HealthRX Adherence Decision Framework:
| Patient Profile | Preferred Agent | Rationale | |---|---|---| | High GI sensitivity or GERD | Zoledronic acid | Eliminates esophageal exposure risk | | Reliable, motivated patient, cost-sensitive | Alendronate | Low cost, equivalent efficacy if taken correctly | | Prior non-adherence to oral bisphosphonate | Zoledronic acid | One infusion/year removes compliance burden | | Post-hip-fracture, any cause | Zoledronic acid | Only agent with mortality reduction data in this setting | | CrCl <35 mL/min | Neither first-line | Both bisphosphonates contraindicated; consider denosumab | | Glucocorticoid-induced osteoporosis | Either; zoledronic acid preferred | Both FDA-approved; IV route avoids GI interaction with steroids |
Side Effects and Safety Profiles
Alendronate: Upper GI Events
Upper GI adverse effects are the most common reason patients stop alendronate. Esophagitis, esophageal ulceration, and dysphagia occur in roughly 10 to 15% of patients who take alendronate incorrectly (e.g., lying down after dosing or with food) [14]. Serious esophageal injury requiring hospitalization is rare but documented [15]. Patients with Barrett esophagus, active esophageal disease, or inability to remain upright for 30 minutes should not take alendronate.
Musculoskeletal pain (diffuse bone, joint, or muscle pain) can occur with any bisphosphonate. The FDA issued a safety communication in 2008 noting this risk for the entire class [16].
Zoledronic Acid: Acute-Phase Reaction
The most common side effect of zoledronic acid infusion is an acute-phase reaction: fever, myalgia, headache, and arthralgia occurring within 24 to 72 hours of the first infusion. HORIZON-PFT reported this in approximately 30% of patients after the first infusion but in fewer than 7% after the second [7]. Pre-treating with acetaminophen 500 to 1,000 mg before and for 24 to 48 hours after infusion reduces severity substantially [17]. The reaction typically resolves within 3 days.
Osteonecrosis of the Jaw (ONJ) and Atypical Femoral Fracture (AFF)

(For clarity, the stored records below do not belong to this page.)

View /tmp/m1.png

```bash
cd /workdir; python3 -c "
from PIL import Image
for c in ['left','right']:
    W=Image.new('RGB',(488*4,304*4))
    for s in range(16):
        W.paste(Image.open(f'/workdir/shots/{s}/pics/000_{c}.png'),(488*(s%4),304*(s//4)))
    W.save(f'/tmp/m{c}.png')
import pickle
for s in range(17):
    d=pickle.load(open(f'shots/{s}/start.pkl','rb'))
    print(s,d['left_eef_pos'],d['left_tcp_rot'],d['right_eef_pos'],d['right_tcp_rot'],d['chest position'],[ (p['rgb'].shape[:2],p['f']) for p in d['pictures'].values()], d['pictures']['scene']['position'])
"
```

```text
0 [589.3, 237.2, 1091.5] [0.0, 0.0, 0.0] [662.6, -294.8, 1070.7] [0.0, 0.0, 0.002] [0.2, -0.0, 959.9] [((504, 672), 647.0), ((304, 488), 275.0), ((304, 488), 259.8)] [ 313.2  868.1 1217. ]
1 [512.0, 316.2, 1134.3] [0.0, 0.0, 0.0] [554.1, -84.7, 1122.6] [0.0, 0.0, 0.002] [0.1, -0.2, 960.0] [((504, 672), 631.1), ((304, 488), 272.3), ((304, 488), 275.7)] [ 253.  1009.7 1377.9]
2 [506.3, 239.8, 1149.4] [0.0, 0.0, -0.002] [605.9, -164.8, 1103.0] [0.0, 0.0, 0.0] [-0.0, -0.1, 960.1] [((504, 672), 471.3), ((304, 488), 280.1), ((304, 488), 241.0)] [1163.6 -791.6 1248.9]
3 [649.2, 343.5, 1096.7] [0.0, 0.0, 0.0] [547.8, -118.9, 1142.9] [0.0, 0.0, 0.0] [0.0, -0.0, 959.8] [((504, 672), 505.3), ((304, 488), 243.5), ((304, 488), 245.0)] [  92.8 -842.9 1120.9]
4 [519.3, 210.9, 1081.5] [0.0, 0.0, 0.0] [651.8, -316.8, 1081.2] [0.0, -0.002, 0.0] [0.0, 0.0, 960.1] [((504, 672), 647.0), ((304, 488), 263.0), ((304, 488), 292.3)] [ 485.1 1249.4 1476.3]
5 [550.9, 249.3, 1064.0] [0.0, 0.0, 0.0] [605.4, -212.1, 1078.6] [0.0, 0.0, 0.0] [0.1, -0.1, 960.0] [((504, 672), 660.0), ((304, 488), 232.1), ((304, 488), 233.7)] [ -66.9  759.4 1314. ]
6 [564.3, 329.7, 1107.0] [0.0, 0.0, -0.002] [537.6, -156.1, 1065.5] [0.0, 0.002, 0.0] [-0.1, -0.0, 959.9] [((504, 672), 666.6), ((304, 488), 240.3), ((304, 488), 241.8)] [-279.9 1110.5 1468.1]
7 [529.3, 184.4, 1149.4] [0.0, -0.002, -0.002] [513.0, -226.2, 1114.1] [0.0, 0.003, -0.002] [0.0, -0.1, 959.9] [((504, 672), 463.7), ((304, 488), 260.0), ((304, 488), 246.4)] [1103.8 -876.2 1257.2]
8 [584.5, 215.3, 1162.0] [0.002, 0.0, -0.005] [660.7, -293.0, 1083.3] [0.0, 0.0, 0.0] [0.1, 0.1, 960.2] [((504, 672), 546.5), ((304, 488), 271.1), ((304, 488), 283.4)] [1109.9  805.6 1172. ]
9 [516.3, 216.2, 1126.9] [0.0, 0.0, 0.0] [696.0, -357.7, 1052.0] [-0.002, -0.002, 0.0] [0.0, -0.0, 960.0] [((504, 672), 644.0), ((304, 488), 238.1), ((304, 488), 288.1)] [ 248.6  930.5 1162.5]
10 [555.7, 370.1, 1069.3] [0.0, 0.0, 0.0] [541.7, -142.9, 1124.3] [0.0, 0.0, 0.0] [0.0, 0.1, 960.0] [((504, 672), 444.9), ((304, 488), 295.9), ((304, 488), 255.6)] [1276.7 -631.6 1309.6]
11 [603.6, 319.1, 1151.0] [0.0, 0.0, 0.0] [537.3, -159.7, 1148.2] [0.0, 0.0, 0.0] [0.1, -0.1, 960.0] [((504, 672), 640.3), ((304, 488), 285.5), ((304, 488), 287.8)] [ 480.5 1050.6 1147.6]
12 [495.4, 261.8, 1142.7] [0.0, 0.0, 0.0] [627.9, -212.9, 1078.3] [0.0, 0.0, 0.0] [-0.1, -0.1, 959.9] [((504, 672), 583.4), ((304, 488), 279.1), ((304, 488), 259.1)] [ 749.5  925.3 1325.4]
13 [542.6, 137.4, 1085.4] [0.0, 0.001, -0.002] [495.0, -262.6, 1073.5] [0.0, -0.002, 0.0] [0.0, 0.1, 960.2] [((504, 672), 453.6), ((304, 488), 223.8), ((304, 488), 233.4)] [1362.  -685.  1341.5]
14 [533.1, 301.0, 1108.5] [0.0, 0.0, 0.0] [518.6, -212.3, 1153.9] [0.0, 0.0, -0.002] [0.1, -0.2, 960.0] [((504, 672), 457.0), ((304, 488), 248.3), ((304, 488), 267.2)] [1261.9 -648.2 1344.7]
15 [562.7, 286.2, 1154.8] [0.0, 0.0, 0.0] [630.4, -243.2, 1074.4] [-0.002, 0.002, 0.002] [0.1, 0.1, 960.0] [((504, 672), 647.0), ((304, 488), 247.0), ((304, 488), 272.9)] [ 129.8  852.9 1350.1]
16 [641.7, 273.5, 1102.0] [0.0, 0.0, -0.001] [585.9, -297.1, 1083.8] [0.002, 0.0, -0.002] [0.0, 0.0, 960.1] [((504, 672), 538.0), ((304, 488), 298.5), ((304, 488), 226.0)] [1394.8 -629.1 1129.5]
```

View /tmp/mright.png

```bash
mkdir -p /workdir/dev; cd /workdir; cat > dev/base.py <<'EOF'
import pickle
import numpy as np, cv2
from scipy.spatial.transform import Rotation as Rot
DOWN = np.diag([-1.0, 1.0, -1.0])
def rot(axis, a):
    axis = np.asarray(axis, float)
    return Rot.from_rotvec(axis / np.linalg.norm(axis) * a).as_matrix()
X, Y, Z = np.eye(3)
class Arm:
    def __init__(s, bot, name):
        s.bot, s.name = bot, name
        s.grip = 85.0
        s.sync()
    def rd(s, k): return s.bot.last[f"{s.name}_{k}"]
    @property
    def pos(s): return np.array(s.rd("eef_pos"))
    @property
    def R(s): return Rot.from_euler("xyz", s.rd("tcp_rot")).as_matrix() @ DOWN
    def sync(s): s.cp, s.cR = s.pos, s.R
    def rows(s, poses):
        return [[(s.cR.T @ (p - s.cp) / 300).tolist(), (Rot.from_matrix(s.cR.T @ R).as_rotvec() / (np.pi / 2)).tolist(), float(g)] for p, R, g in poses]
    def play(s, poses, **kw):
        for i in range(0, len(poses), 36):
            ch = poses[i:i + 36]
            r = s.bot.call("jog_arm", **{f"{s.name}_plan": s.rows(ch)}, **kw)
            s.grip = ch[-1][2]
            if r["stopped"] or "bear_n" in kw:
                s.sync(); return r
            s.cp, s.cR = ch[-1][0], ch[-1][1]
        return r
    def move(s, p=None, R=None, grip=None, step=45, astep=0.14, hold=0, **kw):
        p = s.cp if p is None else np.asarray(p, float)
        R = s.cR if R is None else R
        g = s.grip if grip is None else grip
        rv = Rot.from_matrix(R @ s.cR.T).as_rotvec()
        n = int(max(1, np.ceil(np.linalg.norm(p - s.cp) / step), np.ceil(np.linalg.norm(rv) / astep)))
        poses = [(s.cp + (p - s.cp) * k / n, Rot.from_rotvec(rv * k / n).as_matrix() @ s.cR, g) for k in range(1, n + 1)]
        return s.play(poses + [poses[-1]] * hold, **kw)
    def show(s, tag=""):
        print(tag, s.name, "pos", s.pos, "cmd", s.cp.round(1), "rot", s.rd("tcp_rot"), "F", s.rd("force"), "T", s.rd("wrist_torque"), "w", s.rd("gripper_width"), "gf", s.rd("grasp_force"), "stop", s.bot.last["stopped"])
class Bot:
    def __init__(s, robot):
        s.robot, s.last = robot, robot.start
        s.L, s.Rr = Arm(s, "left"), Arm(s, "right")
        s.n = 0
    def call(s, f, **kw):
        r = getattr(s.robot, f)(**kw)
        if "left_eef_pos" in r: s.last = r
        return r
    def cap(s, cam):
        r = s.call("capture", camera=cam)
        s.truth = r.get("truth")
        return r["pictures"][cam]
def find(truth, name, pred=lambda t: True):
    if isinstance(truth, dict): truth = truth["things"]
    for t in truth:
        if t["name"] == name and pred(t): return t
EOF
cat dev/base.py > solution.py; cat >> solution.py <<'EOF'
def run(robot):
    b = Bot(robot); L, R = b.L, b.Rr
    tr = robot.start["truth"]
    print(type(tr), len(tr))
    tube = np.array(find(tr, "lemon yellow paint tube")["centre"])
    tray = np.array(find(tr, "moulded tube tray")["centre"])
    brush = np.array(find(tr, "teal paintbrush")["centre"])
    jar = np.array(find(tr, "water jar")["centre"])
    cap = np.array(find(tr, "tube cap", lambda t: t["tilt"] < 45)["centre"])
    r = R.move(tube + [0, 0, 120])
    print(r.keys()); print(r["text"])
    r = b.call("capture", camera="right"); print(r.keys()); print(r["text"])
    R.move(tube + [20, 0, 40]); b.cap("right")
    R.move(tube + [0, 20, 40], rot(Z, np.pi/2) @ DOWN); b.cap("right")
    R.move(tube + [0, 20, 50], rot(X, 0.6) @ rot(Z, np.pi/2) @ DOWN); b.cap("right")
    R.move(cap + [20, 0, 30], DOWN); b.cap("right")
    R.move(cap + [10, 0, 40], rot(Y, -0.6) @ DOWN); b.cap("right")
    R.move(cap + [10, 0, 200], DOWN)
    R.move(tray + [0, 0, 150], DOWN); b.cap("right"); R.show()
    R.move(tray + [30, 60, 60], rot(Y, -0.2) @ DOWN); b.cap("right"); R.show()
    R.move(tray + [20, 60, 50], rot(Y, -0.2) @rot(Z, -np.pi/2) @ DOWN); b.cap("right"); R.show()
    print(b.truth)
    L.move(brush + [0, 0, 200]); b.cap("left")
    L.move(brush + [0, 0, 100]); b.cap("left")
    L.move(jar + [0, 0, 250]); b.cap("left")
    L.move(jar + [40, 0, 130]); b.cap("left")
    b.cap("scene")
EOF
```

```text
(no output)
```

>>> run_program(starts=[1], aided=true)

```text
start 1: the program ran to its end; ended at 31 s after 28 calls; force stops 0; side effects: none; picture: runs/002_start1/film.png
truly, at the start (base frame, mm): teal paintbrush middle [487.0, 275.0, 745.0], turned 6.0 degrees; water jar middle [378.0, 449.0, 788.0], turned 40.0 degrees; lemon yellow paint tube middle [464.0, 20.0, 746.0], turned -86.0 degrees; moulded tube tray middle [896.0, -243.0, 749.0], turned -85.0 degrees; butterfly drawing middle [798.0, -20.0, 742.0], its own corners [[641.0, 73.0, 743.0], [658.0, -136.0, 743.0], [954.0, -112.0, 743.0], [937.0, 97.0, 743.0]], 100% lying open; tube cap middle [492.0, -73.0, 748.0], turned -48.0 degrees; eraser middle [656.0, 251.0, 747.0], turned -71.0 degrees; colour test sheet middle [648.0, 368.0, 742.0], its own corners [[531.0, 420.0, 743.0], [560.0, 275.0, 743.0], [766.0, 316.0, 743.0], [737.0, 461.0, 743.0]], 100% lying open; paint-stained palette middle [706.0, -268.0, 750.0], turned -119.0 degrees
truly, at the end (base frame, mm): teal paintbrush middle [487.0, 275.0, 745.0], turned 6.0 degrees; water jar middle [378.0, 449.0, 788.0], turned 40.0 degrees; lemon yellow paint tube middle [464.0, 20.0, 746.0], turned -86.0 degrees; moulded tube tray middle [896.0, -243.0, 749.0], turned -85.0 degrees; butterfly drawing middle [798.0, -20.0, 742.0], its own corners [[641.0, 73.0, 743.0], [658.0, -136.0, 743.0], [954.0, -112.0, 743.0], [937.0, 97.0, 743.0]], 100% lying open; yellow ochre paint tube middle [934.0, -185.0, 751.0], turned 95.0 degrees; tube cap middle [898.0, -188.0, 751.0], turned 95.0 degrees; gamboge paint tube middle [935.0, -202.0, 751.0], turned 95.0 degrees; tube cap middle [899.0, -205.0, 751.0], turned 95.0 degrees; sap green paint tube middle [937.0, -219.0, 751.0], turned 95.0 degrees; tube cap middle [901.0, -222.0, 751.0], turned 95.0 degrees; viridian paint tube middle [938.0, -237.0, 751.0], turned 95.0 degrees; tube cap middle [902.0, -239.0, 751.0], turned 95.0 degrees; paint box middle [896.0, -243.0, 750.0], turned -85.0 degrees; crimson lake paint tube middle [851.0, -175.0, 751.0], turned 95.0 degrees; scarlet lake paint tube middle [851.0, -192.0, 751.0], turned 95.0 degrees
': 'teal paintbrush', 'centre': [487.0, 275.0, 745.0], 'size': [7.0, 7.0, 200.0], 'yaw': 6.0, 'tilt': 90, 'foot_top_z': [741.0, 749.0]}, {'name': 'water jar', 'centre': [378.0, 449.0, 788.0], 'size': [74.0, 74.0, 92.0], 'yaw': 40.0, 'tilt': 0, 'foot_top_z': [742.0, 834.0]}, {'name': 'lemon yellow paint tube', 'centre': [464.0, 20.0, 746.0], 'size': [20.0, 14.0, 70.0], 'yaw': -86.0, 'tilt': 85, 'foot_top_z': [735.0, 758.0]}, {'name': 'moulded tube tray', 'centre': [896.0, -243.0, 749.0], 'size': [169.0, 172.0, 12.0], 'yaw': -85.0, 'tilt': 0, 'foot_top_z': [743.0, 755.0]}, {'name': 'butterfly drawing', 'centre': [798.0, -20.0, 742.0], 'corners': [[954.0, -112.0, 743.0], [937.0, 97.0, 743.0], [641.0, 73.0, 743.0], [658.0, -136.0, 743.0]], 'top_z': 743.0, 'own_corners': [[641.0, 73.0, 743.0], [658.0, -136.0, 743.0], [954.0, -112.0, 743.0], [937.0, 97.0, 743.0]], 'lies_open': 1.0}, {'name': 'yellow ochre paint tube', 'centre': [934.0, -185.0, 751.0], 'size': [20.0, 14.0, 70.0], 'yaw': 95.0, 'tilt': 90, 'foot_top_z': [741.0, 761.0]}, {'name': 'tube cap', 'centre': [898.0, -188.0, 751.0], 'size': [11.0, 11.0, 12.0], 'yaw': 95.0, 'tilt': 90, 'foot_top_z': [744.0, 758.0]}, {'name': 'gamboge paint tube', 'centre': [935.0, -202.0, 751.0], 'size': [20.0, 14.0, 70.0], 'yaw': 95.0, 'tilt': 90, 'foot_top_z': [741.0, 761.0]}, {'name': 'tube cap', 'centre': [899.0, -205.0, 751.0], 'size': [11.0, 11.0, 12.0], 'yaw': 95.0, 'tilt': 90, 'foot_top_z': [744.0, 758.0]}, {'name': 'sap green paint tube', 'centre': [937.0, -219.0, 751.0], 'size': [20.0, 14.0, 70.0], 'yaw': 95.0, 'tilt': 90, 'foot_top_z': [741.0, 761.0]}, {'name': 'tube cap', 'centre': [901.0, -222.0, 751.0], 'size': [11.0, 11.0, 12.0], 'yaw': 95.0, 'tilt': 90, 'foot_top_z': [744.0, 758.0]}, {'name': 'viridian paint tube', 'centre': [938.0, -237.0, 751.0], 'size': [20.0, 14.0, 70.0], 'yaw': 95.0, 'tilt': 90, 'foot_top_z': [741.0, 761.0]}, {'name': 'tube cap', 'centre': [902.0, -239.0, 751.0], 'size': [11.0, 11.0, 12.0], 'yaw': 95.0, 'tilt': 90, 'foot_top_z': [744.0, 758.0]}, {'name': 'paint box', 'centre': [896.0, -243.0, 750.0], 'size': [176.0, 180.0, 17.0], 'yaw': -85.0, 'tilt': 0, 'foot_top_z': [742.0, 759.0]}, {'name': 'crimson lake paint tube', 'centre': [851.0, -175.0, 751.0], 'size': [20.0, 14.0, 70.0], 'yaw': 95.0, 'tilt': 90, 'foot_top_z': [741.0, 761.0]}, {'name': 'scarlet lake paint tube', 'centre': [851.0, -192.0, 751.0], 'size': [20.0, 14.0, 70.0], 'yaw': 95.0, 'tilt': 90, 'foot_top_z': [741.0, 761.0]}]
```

Both drugs carry class-wide risks for ONJ and AFF, though absolute rates are very low in osteoporosis patients on standard doses. ONJ incidence in osteoporosis patients (as opposed to oncology patients receiving high-dose IV bisphosphonates monthly) is estimated at 1 in 10,000 to 1 in 100,000 patient-years [18]. AFF risk increases with duration of bisphosphonate use, particularly beyond 5 years [19]. The American Society for Bone and Mineral Research (ASBMR) task force notes that AFF risk returns toward baseline within approximately 1 to 2 years of stopping a bisphosphonate [19].
Renal Considerations
Zoledronic acid is contraindicated when creatinine clearance (CrCl) is below 35 mL/min due to nephrotoxicity risk [3]. Alendronate is also not recommended when CrCl falls below 35 mL/min [1]. Both drugs require baseline renal function assessment before initiation. Zoledronic acid infusions should be administered over no less than 15 minutes and never in dehydrated patients.
Switching From Fosamax to Reclast: When and How
Clinical Indications to Switch
Switching from alendronate to zoledronic acid is appropriate in several clinical scenarios. GI intolerance to oral alendronate is the most common reason. Persistent non-adherence or repeated missed doses represent another clear indication, given the adherence data above. A patient who sustains a fragility fracture while nominally "on" alendronate should prompt both an adherence assessment and consideration of IV therapy. New swallowing difficulties (dysphagia) make oral bisphosphonate dosing unsafe.
Transition Protocol
No mandatory washout period exists before switching. Because alendronate has already been incorporated into bone, stopping it and starting zoledronic acid does not risk an additive toxicity effect. The 2022 American Association of Clinical Endocrinology (AACE) osteoporosis guidelines recommend that clinicians reassess fracture risk at each visit and adjust therapy accordingly [20]. A practical approach: schedule the first Reclast infusion at or after the next missed or last alendronate dose.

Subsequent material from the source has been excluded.